To be completely honest, until very recently I knew very little about iodine and it's connection to our bodies well being. Like me, you probably know that iodine is (or was) used in our salt. But why?
Iodine serves a very important purpose to our bodies: It keeps our thyroid working properly. And once upon a time, widespread iodine deficiency caused massive amounts of goiters. Enlarged thyroids causing numerous adverse symptoms. But once we began using iodine in our salt manufacturing process, the goiter problem all but disappeared!
Our iodine intake in America has dropped by 50%, since the iodine once used in the production of flour and salt has been replaced with the cheaper and more dangerous Bromine. In addition, elements like Floride and Chlorine have been introduced to our drinking water which further block the absorption of iodine. This has led to a resurgence of problems once past.

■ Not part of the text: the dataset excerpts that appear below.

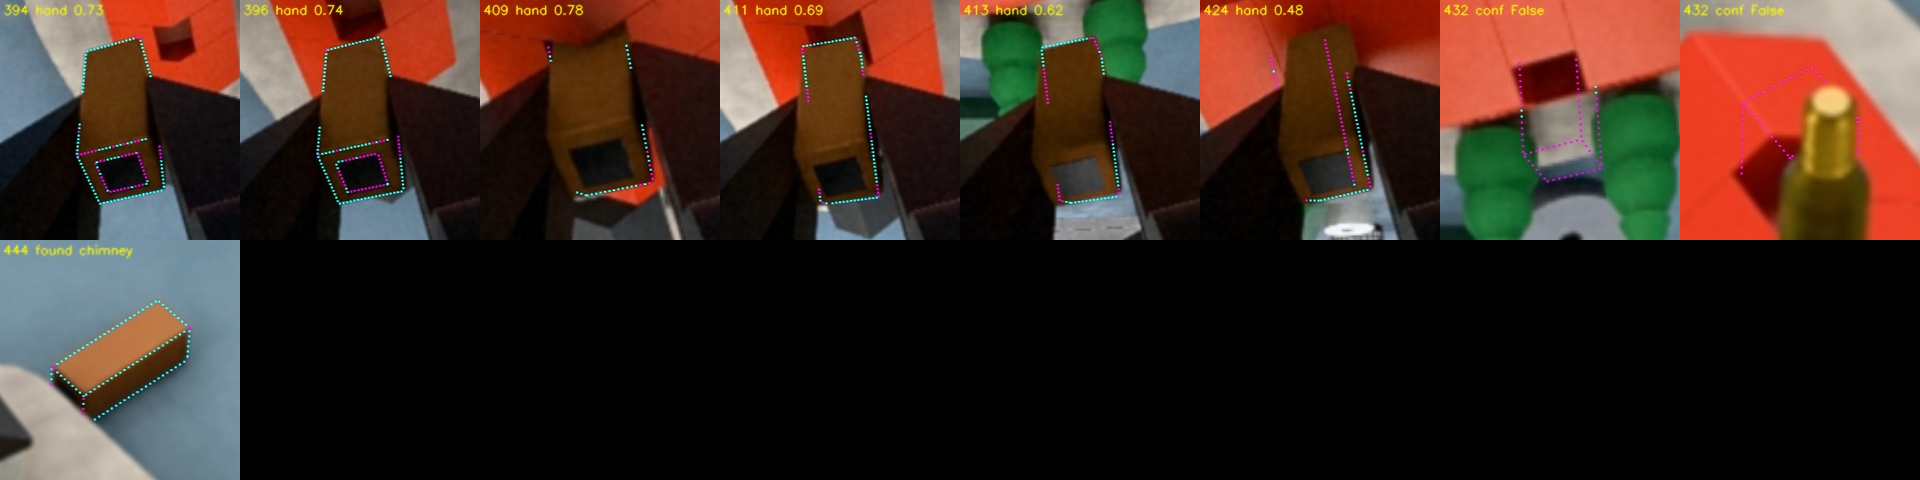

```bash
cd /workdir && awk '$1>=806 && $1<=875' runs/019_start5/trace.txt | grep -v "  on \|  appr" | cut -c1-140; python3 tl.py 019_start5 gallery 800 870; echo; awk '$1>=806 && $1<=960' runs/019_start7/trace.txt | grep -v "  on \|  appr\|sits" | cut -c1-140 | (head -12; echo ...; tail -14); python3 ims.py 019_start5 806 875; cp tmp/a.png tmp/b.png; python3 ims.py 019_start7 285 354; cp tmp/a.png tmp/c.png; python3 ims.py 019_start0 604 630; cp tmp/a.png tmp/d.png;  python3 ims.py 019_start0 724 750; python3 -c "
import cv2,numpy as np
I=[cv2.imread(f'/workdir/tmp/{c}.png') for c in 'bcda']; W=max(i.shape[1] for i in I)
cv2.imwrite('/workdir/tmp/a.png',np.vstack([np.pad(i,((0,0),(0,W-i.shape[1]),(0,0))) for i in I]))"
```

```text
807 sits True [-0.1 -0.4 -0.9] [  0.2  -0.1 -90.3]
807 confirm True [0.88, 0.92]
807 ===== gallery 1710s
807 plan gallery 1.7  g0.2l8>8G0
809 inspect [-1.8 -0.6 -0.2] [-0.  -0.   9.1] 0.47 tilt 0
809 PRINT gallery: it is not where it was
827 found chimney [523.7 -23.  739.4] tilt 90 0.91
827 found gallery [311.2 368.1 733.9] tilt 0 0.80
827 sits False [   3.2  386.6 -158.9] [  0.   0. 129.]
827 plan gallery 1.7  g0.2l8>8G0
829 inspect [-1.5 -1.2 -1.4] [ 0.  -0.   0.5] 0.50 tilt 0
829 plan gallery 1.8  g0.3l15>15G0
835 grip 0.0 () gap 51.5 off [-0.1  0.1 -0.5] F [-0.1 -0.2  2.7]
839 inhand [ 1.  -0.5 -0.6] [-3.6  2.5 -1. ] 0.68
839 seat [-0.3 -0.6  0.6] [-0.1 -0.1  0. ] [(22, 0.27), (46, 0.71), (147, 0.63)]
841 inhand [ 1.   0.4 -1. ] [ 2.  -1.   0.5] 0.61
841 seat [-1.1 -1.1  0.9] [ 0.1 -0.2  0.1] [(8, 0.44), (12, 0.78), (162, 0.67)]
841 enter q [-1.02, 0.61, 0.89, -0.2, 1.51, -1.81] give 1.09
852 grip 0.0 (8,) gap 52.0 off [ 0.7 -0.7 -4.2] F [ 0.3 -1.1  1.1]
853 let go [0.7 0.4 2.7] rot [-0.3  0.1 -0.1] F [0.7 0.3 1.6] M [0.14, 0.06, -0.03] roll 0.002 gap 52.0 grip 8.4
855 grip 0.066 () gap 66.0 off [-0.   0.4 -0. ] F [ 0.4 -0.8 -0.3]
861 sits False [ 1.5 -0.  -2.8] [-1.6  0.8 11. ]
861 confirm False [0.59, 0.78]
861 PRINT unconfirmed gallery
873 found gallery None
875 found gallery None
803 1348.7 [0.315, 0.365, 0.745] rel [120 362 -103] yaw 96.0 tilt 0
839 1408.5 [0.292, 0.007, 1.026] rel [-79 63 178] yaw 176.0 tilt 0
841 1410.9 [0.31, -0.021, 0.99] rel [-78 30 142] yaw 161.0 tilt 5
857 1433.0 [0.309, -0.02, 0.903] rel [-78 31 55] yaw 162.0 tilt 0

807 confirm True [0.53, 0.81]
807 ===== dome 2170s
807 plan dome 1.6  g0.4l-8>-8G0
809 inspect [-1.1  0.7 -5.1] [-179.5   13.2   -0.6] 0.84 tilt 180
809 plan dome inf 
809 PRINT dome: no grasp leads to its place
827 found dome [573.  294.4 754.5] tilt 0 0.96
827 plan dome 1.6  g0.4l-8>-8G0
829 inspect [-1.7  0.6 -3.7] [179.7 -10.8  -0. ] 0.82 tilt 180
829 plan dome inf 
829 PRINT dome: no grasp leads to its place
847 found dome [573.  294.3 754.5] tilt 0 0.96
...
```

In Psychology Today, Doctor David Brownstein quotes his book about the necessity and misunderstanding of iodine.
“Iodine is the most misunderstood nutrient. After 12 years of practicing medicine, I can say that it is impossible to achieve your optimal health if you do not have adequate iodine levels. I have yet to see any item that is more important for promoting health than iodine.”
That may sound like an overexaggeration, but let's take a look at all the effects an iodine deficiency can have on a persons bodily health.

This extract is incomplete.